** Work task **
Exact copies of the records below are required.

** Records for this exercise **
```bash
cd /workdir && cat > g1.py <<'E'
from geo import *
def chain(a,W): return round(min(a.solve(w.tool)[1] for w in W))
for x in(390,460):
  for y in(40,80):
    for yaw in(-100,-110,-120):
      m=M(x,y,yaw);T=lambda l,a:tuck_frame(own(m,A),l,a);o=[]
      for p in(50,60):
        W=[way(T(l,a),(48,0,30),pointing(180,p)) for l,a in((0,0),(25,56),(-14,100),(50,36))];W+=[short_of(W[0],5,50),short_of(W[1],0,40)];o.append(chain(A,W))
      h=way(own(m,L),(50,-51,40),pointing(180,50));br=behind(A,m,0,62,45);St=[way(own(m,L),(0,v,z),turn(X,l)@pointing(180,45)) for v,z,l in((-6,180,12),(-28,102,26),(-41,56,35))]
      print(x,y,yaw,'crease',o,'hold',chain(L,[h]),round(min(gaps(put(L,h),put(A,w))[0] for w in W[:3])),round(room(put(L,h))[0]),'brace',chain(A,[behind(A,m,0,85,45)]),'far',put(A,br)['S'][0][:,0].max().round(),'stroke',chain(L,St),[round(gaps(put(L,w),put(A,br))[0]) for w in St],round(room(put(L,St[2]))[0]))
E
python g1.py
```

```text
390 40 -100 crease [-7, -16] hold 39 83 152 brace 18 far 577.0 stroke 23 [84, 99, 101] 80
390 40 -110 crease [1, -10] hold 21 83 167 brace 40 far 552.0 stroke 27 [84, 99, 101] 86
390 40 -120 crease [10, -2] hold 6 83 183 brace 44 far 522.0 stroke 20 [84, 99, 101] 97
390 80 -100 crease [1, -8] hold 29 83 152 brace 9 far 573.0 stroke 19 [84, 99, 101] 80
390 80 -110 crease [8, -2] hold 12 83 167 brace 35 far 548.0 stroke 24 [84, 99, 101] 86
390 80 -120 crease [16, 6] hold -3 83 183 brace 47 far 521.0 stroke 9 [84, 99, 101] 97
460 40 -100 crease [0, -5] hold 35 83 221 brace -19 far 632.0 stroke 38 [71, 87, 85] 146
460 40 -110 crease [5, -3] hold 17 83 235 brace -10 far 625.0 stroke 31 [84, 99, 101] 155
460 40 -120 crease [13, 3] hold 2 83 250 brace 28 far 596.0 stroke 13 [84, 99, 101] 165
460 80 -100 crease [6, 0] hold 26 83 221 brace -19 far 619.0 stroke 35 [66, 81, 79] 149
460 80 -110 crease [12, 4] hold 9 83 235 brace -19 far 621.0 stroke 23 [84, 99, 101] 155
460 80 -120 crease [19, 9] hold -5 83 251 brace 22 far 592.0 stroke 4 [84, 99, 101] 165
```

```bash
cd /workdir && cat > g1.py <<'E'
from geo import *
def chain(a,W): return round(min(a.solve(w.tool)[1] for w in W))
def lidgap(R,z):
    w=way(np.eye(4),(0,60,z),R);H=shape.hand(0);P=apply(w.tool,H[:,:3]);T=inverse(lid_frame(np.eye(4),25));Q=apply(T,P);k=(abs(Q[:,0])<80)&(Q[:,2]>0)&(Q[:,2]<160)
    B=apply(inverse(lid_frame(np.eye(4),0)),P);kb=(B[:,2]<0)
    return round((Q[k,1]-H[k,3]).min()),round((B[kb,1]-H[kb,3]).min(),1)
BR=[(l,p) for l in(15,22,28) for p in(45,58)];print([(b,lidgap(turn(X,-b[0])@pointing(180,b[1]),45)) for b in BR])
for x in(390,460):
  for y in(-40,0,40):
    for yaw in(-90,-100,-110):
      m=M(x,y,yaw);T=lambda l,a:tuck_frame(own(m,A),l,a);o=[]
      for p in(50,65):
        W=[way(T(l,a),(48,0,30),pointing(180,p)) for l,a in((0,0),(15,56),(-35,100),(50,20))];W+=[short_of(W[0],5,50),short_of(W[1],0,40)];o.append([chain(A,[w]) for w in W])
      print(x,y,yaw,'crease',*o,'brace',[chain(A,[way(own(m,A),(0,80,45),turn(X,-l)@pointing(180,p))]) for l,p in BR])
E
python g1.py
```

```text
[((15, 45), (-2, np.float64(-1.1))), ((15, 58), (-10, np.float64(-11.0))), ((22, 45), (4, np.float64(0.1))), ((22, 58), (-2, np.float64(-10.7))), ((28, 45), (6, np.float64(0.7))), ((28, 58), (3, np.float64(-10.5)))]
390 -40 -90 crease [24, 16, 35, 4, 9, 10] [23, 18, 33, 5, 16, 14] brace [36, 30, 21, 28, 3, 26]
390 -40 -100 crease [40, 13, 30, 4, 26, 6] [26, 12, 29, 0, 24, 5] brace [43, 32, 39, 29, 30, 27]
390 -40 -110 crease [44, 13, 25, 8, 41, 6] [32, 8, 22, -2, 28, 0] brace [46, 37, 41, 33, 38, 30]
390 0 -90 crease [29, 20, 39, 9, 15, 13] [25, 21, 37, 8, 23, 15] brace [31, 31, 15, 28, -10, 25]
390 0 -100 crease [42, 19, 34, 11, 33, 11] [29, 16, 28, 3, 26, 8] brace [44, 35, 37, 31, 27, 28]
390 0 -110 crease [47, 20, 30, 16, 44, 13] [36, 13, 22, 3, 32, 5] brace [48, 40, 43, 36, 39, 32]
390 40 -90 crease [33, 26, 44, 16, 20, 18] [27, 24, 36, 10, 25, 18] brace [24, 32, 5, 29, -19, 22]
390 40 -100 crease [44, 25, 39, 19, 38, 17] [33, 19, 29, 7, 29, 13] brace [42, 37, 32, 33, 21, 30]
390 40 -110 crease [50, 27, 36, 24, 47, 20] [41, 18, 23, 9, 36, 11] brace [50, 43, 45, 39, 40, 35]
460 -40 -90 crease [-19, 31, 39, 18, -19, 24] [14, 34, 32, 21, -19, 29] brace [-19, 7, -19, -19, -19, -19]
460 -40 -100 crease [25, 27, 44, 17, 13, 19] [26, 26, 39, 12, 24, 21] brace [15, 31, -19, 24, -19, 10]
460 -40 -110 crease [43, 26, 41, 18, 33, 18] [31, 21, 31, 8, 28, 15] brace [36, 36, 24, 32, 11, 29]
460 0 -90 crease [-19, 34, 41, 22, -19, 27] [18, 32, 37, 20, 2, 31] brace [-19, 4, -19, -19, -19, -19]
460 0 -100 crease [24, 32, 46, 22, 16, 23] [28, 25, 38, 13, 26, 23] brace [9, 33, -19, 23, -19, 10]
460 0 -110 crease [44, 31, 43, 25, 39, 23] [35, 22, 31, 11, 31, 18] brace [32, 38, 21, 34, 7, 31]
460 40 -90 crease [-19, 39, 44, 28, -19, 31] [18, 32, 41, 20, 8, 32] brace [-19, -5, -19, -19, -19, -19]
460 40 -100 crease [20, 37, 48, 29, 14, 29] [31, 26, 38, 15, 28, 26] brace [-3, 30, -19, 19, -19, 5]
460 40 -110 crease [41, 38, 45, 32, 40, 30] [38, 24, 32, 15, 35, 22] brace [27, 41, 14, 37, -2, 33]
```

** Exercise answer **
```bash
cd /workdir && cat > g1.py <<'E'
from geo import *
def chain(a,W): return round(min(a.solve(w.tool)[1] for w in W))
for x in(390,460):
  for y in(40,80):
    for yaw in(-100,-110,-120):
      m=M(x,y,yaw);T=lambda l,a:tuck_frame(own(m,A),l,a);o=[]
      for p in(50,60):
        W=[way(T(l,a),(48,0,30),pointing(180,p)) for l,a in((0,0),(25,56),(-14,100),(50,36))];W+=[short_of(W[0],5,50),short_of(W[1],0,40)];o.append(chain(A,W))
      h=way(own(m,L),(50,-51,40),pointing(180,50));br=behind(A,m,0,62,45);St=[way(own(m,L),(0,v,z),turn(X,l)@pointing(180,45)) for v,z,l in((-6,180,12),(-28,102,26),(-41,56,35))]
      print(x,y,yaw,'crease',o,'hold',chain(L,[h]),round(min(gaps(put(L,h),put(A,w))[0] for w in W[:3])),round(room(put(L,h))[0]),'brace',chain(A,[behind(A,m,0,85,45)]),'far',put(A,br)['S'][0][:,0].max().round(),'stroke',chain(L,St),[round(gaps(put(L,w),put(A,br))[0]) for w in St],round(room(put(L,St[2]))[0]))
E
python g1.py
```

```text
390 40 -100 crease [-7, -16] hold 39 83 152 brace 18 far 577.0 stroke 23 [84, 99, 101] 80
390 40 -110 crease [1, -10] hold 21 83 167 brace 40 far 552.0 stroke 27 [84, 99, 101] 86
390 40 -120 crease [10, -2] hold 6 83 183 brace 44 far 522.0 stroke 20 [84, 99, 101] 97
390 80 -100 crease [1, -8] hold 29 83 152 brace 9 far 573.0 stroke 19 [84, 99, 101] 80
390 80 -110 crease [8, -2] hold 12 83 167 brace 35 far 548.0 stroke 24 [84, 99, 101] 86
390 80 -120 crease [16, 6] hold -3 83 183 brace 47 far 521.0 stroke 9 [84, 99, 101] 97
460 40 -100 crease [0, -5] hold 35 83 221 brace -19 far 632.0 stroke 38 [71, 87, 85] 146
460 40 -110 crease [5, -3] hold 17 83 235 brace -10 far 625.0 stroke 31 [84, 99, 101] 155
460 40 -120 crease [13, 3] hold 2 83 250 brace 28 far 596.0 stroke 13 [84, 99, 101] 165
460 80 -100 crease [6, 0] hold 26 83 221 brace -19 far 619.0 stroke 35 [66, 81, 79] 149
460 80 -110 crease [12, 4] hold 9 83 235 brace -19 far 621.0 stroke 23 [84, 99, 101] 155
460 80 -120 crease [19, 9] hold -5 83 251 brace 22 far 592.0 stroke 4 [84, 99, 101] 165
```

```bash
cd /workdir && cat > g1.py <<'E'
from geo import *
def chain(a,W): return round(min(a.solve(w.tool)[1] for w in W))
def lidgap(R,z):
    w=way(np.eye(4),(0,60,z),R);H=shape.hand(0);P=apply(w.tool,H[:,:3]);T=inverse(lid_frame(np.eye(4),25));Q=apply(T,P);k=(abs(Q[:,0])<80)&(Q[:,2]>0)&(Q[:,2]<160)
    B=apply(inverse(lid_frame(np.eye(4),0)),P);kb=(B[:,2]<0)
    return round((Q[k,1]-H[k,3]).min()),round((B[kb,1]-H[kb,3]).min(),1)
BR=[(l,p) for l in(15,22,28) for p in(45,58)];print([(b,lidgap(turn(X,-b[0])@pointing(180,b[1]),45)) for b in BR])
for x in(390,460):
  for y in(-40,0,40):
    for yaw in(-90,-100,-110):
      m=M(x,y,yaw);T=lambda l,a:tuck_frame(own(m,A),l,a);o=[]
      for p in(50,65):
        W=[way(T(l,a),(48,0,30),pointing(180,p)) for l,a in((0,0),(15,56),(-35,100),(50,20))];W+=[short_of(W[0],5,50),short_of(W[1],0,40)];o.append([chain(A,[w]) for w in W])
      print(x,y,yaw,'crease',*o,'brace',[chain(A,[way(own(m,A),(0,80,45),turn(X,-l)@pointing(180,p))]) for l,p in BR])
E
python g1.py
```

```text
[((15, 45), (-2, np.float64(-1.1))), ((15, 58), (-10, np.float64(-11.0))), ((22, 45), (4, np.float64(0.1))), ((22, 58), (-2, np.float64(-10.7))), ((28, 45), (6, np.float64(0.7))), ((28, 58), (3, np.float64(-10.5)))]
390 -40 -90 crease [24, 16, 35, 4, 9, 10] [23, 18, 33, 5, 16, 14] brace [36, 30, 21, 28, 3, 26]
390 -40 -100 crease [40, 13, 30, 4, 26, 6] [26, 12, 29, 0, 24, 5] brace [43, 32, 39, 29, 30, 27]
390 -40 -110 crease [44, 13, 25, 8, 41, 6] [32, 8, 22, -2, 28, 0] brace [46, 37, 41, 33, 38, 30]
390 0 -90 crease [29, 20, 39, 9, 15, 13] [25, 21, 37, 8, 23, 15] brace [31, 31, 15, 28, -10, 25]
390 0 -100 crease [42, 19, 34, 11, 33, 11] [29, 16, 28, 3, 26, 8] brace [44, 35, 37, 31, 27, 28]
390 0 -110 crease [47, 20, 30, 16, 44, 13] [36, 13, 22, 3, 32, 5] brace [48, 40, 43, 36, 39, 32]
390 40 -90 crease [33, 26, 44, 16, 20, 18] [27, 24, 36, 10, 25, 18] brace [24, 32, 5, 29, -19, 22]
390 40 -100 crease [44, 25, 39, 19, 38, 17] [33, 19, 29, 7, 29, 13] brace [42, 37, 32, 33, 21, 30]
390 40 -110 crease [50, 27, 36, 24, 47, 20] [41, 18, 23, 9, 36, 11] brace [50, 43, 45, 39, 40, 35]
460 -40 -90 crease [-19, 31, 39, 18, -19, 24] [14, 34, 32, 21, -19, 29] brace [-19, 7, -19, -19, -19, -19]
460 -40 -100 crease [25, 27, 44, 17, 13, 19] [26, 26, 39, 12, 24, 21] brace [15, 31, -19, 24, -19, 10]
460 -40 -110 crease [43, 26, 41, 18, 33, 18] [31, 21, 31, 8, 28, 15] brace [36, 36, 24, 32, 11, 29]
460 0 -90 crease [-19, 34, 41, 22, -19, 27] [18, 32, 37, 20, 2, 31] brace [-19, 4, -19, -19, -19, -19]
460 0 -100 crease [24, 32, 46, 22, 16, 23] [28, 25, 38, 13, 26, 23] brace [9, 33, -19, 23, -19, 10]
460 0 -110 crease [44, 31, 43, 25, 39, 23] [35, 22, 31, 11, 31, 18] brace [32, 38, 21, 34, 7, 31]
460 40 -90 crease [-19, 39, 44, 28, -19, 31] [18, 32, 41, 20, 8, 32] brace [-19, -5, -19, -19, -19, -19]
460 40 -100 crease [20, 37, 48, 29, 14, 29] [31, 26, 38, 15, 28, 26] brace [-3, 30, -19, 19, -19, 5]
460 40 -110 crease [41, 38, 45, 32, 40, 30] [38, 24, 32, 15, 35, 22] brace [27, 41, 14, 37, -2, 33]
```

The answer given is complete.